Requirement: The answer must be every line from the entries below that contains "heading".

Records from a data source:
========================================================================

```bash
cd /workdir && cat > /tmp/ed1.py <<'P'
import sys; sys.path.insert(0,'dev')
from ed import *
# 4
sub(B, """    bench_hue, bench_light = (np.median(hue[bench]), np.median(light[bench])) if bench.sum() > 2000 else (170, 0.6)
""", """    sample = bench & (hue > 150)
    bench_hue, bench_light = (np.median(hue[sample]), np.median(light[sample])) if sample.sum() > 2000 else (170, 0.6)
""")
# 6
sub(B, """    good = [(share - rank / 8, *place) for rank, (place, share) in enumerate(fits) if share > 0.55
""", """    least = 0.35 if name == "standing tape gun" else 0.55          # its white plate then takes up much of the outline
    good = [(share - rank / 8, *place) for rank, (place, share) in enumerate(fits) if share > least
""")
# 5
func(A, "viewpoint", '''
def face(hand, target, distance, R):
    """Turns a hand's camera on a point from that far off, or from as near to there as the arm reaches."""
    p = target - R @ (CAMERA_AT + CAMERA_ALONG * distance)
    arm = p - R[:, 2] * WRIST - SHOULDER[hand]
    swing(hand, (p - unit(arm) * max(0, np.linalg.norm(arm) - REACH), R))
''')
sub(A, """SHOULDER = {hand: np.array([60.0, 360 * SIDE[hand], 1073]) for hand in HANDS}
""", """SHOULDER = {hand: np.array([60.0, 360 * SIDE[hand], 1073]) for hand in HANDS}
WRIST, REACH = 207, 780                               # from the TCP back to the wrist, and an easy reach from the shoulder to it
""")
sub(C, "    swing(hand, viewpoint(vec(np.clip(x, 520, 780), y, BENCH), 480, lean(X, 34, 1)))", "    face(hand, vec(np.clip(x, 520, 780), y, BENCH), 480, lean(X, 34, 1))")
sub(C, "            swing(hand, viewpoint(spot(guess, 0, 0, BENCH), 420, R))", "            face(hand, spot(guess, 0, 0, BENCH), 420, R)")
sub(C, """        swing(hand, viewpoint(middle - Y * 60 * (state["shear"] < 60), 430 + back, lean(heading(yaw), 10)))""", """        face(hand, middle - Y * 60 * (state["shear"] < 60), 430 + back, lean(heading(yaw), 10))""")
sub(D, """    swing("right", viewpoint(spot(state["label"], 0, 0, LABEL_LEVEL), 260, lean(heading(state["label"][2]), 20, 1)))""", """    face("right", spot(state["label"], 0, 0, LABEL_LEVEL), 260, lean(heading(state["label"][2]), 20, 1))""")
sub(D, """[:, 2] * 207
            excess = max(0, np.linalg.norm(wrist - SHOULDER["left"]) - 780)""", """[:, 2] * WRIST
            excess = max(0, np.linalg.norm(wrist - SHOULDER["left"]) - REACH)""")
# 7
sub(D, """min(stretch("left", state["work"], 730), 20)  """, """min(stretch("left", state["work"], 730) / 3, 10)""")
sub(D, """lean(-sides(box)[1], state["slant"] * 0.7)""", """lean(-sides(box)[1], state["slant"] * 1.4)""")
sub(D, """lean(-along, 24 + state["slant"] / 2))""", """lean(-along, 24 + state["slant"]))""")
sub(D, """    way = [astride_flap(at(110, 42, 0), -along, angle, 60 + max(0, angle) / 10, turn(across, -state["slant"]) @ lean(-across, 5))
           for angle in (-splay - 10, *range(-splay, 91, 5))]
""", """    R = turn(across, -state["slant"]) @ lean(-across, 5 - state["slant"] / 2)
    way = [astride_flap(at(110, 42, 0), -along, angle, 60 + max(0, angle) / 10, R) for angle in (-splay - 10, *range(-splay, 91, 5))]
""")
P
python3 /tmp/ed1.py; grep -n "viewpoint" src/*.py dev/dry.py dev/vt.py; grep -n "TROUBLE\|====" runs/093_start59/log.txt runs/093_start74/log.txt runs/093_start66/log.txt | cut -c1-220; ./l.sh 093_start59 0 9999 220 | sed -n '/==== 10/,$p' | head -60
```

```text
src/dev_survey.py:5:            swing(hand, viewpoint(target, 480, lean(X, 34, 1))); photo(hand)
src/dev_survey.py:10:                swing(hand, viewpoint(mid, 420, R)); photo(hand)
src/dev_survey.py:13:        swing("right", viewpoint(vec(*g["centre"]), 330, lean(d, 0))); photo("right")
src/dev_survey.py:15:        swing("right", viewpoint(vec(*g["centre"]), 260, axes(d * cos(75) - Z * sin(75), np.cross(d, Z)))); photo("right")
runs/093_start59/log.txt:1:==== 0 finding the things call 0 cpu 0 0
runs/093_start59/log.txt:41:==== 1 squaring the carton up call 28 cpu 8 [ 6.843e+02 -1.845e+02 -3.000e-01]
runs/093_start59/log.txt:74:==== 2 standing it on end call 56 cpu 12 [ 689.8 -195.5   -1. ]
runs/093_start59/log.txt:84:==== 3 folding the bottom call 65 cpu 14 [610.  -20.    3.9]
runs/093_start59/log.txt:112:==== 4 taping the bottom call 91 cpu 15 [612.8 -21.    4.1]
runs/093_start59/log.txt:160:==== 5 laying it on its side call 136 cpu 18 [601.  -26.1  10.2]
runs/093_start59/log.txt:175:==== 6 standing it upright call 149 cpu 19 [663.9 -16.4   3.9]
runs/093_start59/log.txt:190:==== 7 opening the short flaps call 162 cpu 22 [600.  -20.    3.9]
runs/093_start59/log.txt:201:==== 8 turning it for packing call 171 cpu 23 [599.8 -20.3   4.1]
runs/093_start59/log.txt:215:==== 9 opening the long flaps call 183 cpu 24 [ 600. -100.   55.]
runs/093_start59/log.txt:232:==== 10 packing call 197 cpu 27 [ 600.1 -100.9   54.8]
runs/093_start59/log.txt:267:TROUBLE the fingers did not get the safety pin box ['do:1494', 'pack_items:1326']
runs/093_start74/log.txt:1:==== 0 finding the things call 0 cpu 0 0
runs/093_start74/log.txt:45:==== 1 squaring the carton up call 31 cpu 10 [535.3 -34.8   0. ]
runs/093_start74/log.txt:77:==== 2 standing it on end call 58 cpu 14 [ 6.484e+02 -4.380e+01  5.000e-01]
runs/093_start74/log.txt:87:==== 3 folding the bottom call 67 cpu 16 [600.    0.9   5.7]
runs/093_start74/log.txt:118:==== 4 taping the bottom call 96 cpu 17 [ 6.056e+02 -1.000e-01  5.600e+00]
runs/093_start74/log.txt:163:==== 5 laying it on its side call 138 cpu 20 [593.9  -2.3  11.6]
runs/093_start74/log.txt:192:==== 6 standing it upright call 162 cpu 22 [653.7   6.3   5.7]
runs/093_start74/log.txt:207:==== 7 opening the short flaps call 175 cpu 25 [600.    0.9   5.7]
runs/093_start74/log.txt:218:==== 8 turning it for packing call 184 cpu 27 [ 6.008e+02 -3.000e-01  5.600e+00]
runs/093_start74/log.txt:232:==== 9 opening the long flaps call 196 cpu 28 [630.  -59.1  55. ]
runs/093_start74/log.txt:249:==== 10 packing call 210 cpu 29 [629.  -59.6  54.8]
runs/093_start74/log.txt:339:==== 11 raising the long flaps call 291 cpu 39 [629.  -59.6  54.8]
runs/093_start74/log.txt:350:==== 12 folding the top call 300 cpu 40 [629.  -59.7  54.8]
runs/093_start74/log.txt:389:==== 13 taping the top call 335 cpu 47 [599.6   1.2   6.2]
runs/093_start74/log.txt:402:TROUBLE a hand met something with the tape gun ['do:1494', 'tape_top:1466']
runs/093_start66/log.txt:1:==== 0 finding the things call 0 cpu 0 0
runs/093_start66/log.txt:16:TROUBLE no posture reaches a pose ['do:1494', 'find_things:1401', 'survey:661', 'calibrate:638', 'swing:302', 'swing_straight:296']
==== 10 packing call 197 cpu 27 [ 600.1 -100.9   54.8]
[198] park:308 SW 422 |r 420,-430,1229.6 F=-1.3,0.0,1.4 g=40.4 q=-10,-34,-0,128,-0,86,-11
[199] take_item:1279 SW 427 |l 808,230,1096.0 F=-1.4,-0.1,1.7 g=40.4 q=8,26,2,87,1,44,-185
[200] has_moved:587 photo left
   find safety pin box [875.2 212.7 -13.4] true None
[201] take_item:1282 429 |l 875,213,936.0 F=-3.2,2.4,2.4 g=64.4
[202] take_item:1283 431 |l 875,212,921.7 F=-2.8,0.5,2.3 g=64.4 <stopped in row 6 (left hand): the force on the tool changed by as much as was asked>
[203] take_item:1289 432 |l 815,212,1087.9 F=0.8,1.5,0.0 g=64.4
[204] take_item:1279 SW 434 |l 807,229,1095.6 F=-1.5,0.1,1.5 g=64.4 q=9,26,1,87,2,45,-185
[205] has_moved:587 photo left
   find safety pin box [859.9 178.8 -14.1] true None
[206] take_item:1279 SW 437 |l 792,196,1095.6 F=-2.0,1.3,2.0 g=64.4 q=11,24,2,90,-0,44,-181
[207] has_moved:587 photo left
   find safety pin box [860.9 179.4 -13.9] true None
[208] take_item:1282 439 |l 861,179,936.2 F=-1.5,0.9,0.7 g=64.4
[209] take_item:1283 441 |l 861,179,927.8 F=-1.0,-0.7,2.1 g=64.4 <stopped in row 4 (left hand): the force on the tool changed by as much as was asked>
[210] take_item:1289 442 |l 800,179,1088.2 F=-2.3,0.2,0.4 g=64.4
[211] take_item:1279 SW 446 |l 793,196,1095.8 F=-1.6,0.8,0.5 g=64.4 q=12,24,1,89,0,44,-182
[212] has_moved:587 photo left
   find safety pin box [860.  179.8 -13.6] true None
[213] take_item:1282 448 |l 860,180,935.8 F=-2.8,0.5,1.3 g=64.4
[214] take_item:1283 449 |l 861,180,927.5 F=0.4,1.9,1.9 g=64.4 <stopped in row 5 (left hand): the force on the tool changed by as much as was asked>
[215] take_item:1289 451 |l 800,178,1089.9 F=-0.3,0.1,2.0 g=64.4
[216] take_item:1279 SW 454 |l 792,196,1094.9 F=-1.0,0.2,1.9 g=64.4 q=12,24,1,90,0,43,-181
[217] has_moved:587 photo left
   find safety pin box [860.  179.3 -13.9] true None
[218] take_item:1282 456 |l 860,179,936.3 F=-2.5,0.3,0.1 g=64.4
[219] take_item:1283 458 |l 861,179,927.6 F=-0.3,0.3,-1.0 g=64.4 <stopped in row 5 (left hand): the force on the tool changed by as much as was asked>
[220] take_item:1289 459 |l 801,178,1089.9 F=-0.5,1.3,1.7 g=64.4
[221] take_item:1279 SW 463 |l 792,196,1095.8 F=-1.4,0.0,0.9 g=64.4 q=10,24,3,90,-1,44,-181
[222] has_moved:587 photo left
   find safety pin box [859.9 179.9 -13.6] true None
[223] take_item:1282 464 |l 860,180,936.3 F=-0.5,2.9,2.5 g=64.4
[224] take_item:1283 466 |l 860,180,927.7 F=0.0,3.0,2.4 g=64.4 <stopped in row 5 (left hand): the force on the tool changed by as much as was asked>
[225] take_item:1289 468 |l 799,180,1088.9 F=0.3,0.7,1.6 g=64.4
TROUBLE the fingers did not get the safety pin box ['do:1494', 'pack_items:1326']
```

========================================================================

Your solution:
sub(C, """        swing(hand, viewpoint(middle - Y * 60 * (state["shear"] < 60), 430 + back, lean(heading(yaw), 10)))""", """        face(hand, middle - Y * 60 * (state["shear"] < 60), 430 + back, lean(heading(yaw), 10))""")
sub(D, """    swing("right", viewpoint(spot(state["label"], 0, 0, LABEL_LEVEL), 260, lean(heading(state["label"][2]), 20, 1)))""", """    face("right", spot(state["label"], 0, 0, LABEL_LEVEL), 260, lean(heading(state["label"][2]), 20, 1))""")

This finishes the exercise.